The investors have also criticized SoftBank's plan to help raise
cash for a second Vision Fund by lending billions of dollars to its
own executives, the people said.
The Wall Street Journal reported in August that SoftBank planned
to lend as much as $20 billion to Chief Executive Masayoshi Son and
other top executives to invest in the fund, helping a fundraising
effort that has stalled.
In conversations with SoftBank executives and investor-relations
staff, those shareholders and others -- including AllianceBernstein
LP and Odey Asset Management -- have criticized the loans as risky
and said they could create conflicts of interest between the
executives and investors.
In addition to Mr. Son, the borrowers include several SoftBank
board members who also hold senior roles at the Vision Fund. The
company hasn't disclosed details of the arrangement to
investors.
SoftBank declined to comment on its conversations with
shareholders. Mr. Son has said he is aware of the skepticism toward
his company's stock. In recent quarters he has started out each
earnings press conference by saying the group's revenue and profit
figures are meaningless and emphasizes more positive numbers such
as the value SoftBank has created for its shareholders, measured by
the value of its equity holdings minus debt.
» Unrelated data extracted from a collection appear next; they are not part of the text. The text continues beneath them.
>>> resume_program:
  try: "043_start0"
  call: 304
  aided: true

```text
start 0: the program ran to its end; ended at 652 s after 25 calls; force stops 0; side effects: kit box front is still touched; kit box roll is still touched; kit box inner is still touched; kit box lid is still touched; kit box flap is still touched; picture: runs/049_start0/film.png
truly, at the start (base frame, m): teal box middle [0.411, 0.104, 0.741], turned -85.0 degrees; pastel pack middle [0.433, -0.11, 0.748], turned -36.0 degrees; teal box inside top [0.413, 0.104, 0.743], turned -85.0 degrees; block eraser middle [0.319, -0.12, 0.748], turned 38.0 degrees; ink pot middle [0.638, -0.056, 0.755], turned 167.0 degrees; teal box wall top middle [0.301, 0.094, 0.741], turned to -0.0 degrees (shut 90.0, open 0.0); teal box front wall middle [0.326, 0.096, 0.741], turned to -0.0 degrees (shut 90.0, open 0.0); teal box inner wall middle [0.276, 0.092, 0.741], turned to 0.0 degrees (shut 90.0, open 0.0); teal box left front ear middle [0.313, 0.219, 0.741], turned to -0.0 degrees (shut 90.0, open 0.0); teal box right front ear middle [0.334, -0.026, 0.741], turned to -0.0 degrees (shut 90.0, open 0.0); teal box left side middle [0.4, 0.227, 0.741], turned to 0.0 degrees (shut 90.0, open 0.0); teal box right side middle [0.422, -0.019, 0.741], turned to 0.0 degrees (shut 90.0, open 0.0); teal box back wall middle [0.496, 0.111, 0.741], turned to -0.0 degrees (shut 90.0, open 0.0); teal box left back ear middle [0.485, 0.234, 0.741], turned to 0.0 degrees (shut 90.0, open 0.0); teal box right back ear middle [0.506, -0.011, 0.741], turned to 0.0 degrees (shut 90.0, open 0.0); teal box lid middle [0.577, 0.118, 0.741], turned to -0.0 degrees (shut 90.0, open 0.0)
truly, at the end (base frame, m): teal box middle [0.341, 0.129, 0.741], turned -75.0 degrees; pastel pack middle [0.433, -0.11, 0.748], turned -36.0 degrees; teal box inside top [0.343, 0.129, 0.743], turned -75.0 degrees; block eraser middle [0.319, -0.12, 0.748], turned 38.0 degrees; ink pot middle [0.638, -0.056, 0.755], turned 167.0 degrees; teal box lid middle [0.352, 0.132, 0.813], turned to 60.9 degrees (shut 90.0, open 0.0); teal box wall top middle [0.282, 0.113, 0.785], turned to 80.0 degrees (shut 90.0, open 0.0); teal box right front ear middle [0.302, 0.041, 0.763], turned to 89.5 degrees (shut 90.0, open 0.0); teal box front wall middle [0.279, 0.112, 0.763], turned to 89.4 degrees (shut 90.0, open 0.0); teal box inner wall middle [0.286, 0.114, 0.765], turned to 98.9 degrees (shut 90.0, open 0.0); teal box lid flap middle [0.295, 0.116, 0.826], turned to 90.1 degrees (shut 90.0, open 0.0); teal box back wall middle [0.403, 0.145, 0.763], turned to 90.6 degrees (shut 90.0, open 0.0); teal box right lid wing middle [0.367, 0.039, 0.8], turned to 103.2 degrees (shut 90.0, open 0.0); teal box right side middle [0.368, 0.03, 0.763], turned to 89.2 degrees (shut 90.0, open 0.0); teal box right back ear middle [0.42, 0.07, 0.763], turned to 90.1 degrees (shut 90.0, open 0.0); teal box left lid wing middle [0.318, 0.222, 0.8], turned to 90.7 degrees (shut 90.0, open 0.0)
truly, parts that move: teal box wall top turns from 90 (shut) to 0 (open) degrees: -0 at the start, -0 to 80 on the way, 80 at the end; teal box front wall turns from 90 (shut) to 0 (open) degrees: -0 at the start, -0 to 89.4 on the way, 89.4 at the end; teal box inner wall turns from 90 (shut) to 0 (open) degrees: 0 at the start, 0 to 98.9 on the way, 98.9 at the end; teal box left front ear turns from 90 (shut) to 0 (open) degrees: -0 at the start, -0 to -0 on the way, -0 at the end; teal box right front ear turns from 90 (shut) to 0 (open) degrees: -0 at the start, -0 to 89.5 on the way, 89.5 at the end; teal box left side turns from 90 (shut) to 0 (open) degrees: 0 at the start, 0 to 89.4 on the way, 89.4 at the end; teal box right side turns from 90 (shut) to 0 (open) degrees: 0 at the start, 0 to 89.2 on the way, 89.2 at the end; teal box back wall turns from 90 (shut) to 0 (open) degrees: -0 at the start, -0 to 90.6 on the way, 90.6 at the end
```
Capital Group -- one of SoftBank's largest shareholders, with a
2% stake as of Sept. 30 -- and AllianceBernstein have told SoftBank
executives that Mr. Son shouldn't participate in the loan program,
people familiar with the matter said. Tiger Global complained about
corporate governance rather than SoftBank's investments, a Tiger
Global spokeswoman said. Some investors shared their concerns
during meetings with Mr. Son and Navneet Govil, the Vision Fund's
finance chief, at the company's quarterly earnings presentation
last month, some of the people said.
Shareholders have long had doubts about SoftBank as it morphs
from a mobile-phone carrier to a technology-investment company with
stakes in Alibaba Group Holding Ltd. as well as dozens of startups
including Uber Technologies Inc. and its Chinese peer Didi Chuxing
Technology Co.
SoftBank invested $25 billion in the Vision Fund and raised the
rest from outside investors. The fund is now in trouble, writing
down its bets on WeWork, Uber, Slack Technologies Inc. and facing
problems in smaller startups including dog-walking app Wag,
home-goods retailer Brandless and robotic-pizza maker Zume.
The Vision Fund reported an $8.8 billion loss for SoftBank's
most recent quarter, which ended Sept. 30. The fund's value is
still up since its 2017 launch, but much of the 29% cumulative
gains it reported in March has been lost, people familiar with the
matter said.
SoftBank's shares have fallen 30% since late July. Several
brokerages have lowered their target prices for SoftBank shares,
but many still have buy ratings on the stock.
Many value-oriented funds, which try to buy shares on the cheap,
invested in SoftBank because its shares are valued at $80 billion,
far below the value of the company's assets. SoftBank's stake in
Alibaba alone is valued at $125 billion.
Companies that trade below the value of their assets can be
vulnerable to a shareholder revolt or an activist investor, though
SoftBank is insulated somewhat by Mr. Son's 25% ownership
stake.
A spokesman for Southeastern -- which has waged activist
campaigns before -- declined to comment, as did representatives for
Capital, AllianceBernstein and Odey.
Despite writing down its bet on WeWork, SoftBank's shareholder
value actually grew by Yen1.4 trillion ($13 billion) to Yen22.4
trillion during the quarter ended September -- largely because of
an appreciation in Alibaba shares, Mr. Son said. The big losses at
the Vision Fund -- including a write-down in the value of Uber
shares -- comprised only about 1.3% of that total shareholder
value, he said.
"I know if I explain things this way plenty of people will say,
there's Son just picking the good parts to talk about again," Mr.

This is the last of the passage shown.